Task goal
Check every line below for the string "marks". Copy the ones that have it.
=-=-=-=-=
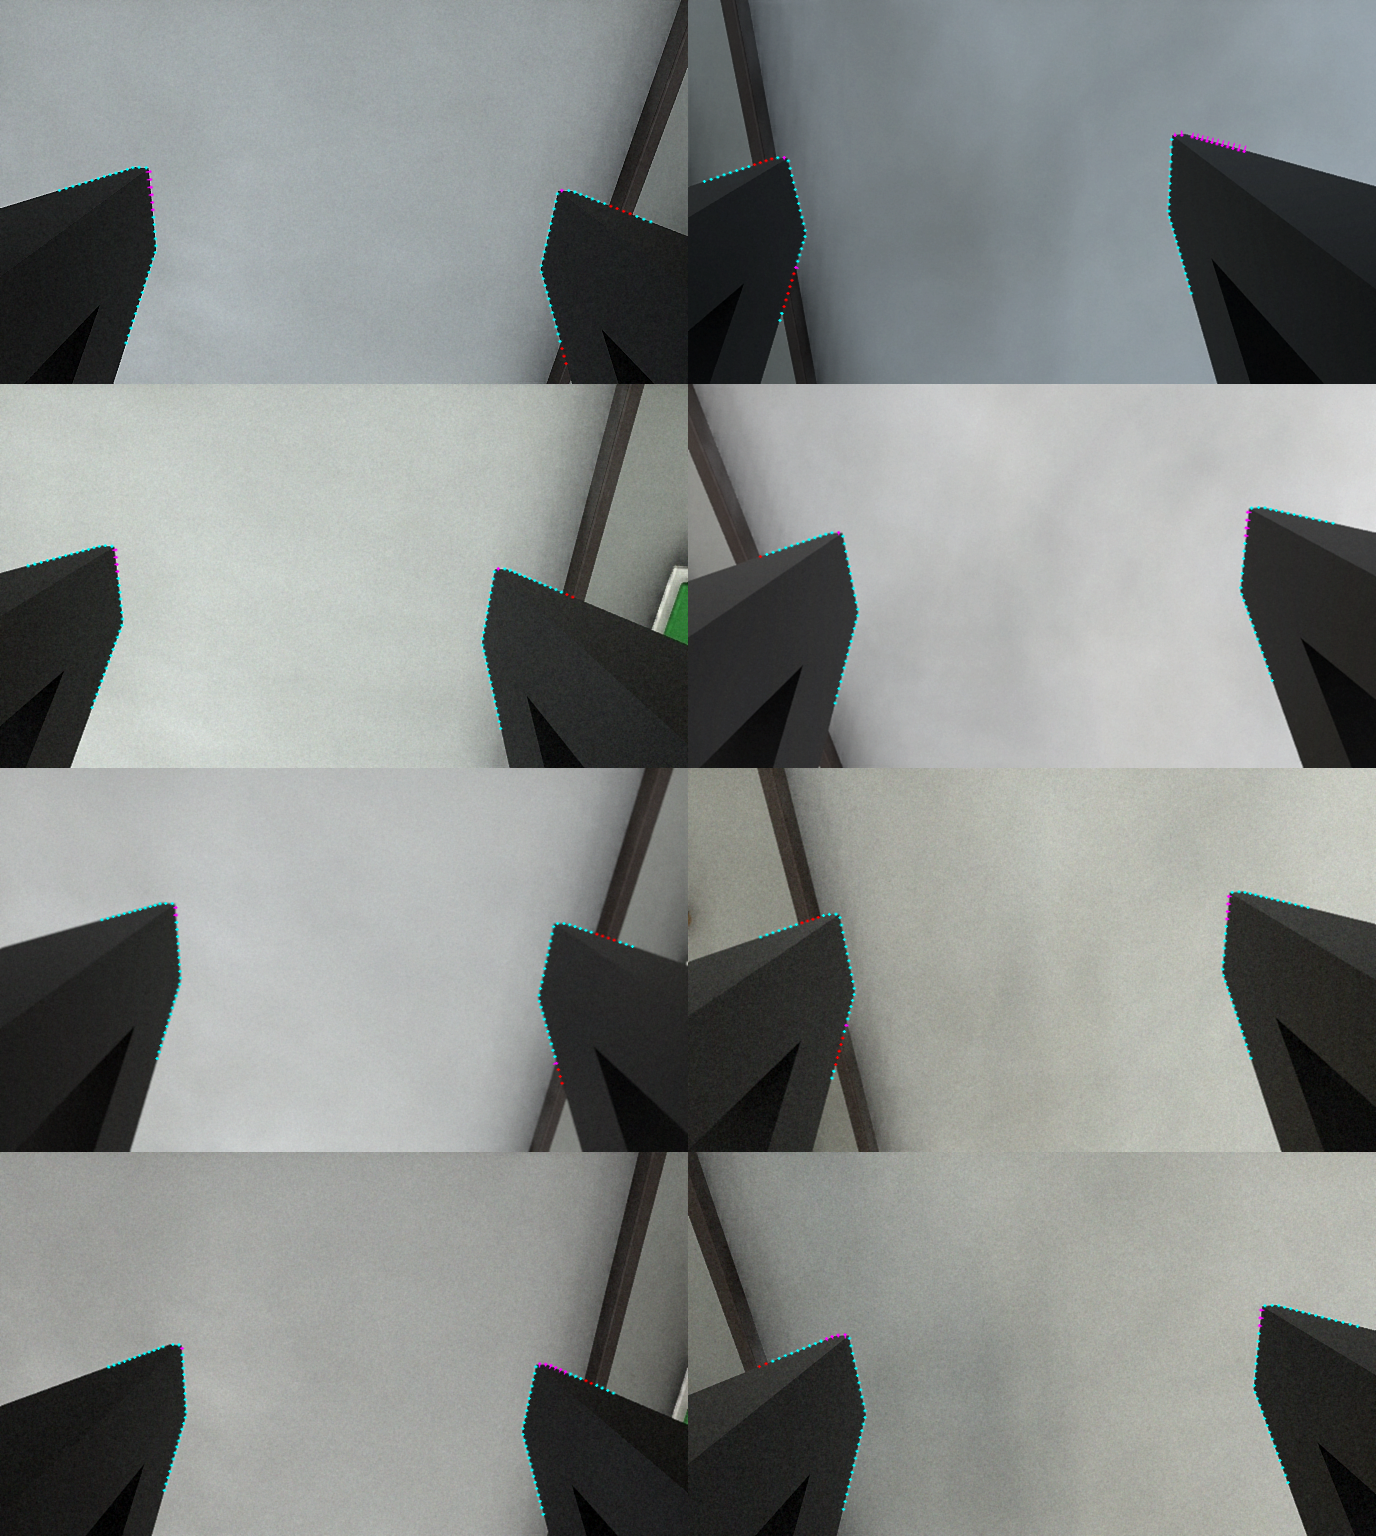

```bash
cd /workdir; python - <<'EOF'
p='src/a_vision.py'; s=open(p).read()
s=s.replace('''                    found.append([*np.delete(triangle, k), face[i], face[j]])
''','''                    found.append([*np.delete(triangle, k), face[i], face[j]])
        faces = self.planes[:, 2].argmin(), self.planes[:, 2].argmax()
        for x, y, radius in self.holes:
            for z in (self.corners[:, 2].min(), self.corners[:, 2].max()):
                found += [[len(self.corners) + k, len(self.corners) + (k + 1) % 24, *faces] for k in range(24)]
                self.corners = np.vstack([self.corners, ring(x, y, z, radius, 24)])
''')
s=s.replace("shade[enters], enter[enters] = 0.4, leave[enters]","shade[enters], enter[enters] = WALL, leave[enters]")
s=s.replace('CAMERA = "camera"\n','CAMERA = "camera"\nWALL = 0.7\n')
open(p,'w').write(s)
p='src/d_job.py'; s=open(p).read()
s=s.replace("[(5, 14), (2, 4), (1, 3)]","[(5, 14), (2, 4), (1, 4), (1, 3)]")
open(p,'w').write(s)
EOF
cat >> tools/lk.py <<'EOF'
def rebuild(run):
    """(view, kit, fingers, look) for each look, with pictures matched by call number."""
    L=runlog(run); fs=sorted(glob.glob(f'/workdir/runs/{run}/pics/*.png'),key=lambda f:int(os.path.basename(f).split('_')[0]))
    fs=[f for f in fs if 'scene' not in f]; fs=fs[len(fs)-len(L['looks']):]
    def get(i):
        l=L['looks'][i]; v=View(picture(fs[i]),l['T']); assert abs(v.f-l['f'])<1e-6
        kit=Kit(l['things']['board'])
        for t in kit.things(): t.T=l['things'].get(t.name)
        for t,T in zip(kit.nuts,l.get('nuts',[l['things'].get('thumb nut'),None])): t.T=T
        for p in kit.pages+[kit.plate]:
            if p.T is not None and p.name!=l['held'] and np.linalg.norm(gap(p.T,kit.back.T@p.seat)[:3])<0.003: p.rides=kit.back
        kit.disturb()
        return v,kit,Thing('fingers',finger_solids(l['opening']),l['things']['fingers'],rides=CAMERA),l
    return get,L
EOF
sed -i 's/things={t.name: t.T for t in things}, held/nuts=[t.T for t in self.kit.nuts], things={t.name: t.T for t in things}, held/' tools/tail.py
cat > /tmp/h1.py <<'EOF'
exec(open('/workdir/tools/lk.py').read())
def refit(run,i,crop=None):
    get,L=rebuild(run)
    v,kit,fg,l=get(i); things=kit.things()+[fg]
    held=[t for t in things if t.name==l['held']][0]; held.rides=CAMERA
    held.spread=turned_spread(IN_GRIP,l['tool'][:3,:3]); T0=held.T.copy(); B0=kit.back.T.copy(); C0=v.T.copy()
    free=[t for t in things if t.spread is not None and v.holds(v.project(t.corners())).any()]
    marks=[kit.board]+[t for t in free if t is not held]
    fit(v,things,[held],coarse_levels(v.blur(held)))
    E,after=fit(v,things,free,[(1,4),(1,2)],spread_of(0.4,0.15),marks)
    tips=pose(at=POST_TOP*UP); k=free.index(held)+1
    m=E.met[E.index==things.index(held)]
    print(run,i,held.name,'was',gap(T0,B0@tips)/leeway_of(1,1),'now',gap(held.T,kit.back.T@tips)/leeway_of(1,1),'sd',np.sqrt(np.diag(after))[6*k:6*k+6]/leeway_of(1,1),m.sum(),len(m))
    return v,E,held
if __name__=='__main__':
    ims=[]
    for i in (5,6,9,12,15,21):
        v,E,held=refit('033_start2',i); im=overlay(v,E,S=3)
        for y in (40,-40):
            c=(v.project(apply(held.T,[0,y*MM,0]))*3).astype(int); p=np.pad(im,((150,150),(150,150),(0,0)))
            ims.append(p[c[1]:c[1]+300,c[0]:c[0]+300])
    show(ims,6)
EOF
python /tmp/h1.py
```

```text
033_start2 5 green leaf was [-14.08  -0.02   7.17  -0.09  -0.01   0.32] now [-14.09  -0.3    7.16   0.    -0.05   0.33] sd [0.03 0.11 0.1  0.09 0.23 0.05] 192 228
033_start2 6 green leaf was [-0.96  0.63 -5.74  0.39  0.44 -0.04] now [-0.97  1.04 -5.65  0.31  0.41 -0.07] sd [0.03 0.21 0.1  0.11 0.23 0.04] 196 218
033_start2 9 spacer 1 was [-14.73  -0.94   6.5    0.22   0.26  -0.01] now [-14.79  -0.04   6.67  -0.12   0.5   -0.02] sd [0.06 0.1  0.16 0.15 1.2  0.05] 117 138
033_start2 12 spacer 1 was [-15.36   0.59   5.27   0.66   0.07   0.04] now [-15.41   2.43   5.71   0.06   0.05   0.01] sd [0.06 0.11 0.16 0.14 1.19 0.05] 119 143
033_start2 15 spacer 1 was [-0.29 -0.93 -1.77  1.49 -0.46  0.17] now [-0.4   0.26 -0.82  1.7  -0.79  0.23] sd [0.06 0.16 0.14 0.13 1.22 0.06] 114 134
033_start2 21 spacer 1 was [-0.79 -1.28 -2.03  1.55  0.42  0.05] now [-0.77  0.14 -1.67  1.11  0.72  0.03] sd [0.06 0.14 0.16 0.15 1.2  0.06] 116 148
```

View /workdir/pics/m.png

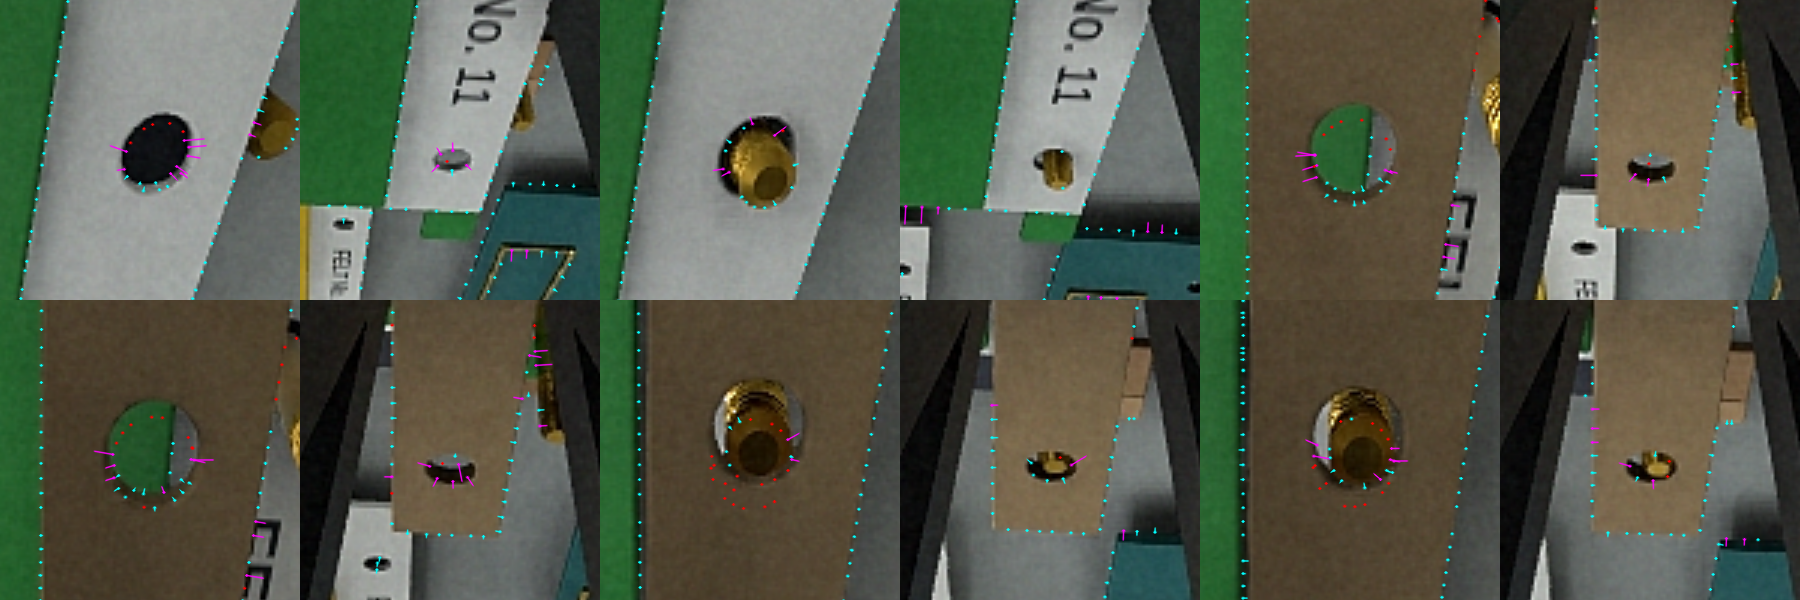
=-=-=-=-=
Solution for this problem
    marks=[kit.board]+[t for t in free if t is not held]
    E,after=fit(v,things,free,[(1,4),(1,2)],spread_of(0.4,0.15),marks)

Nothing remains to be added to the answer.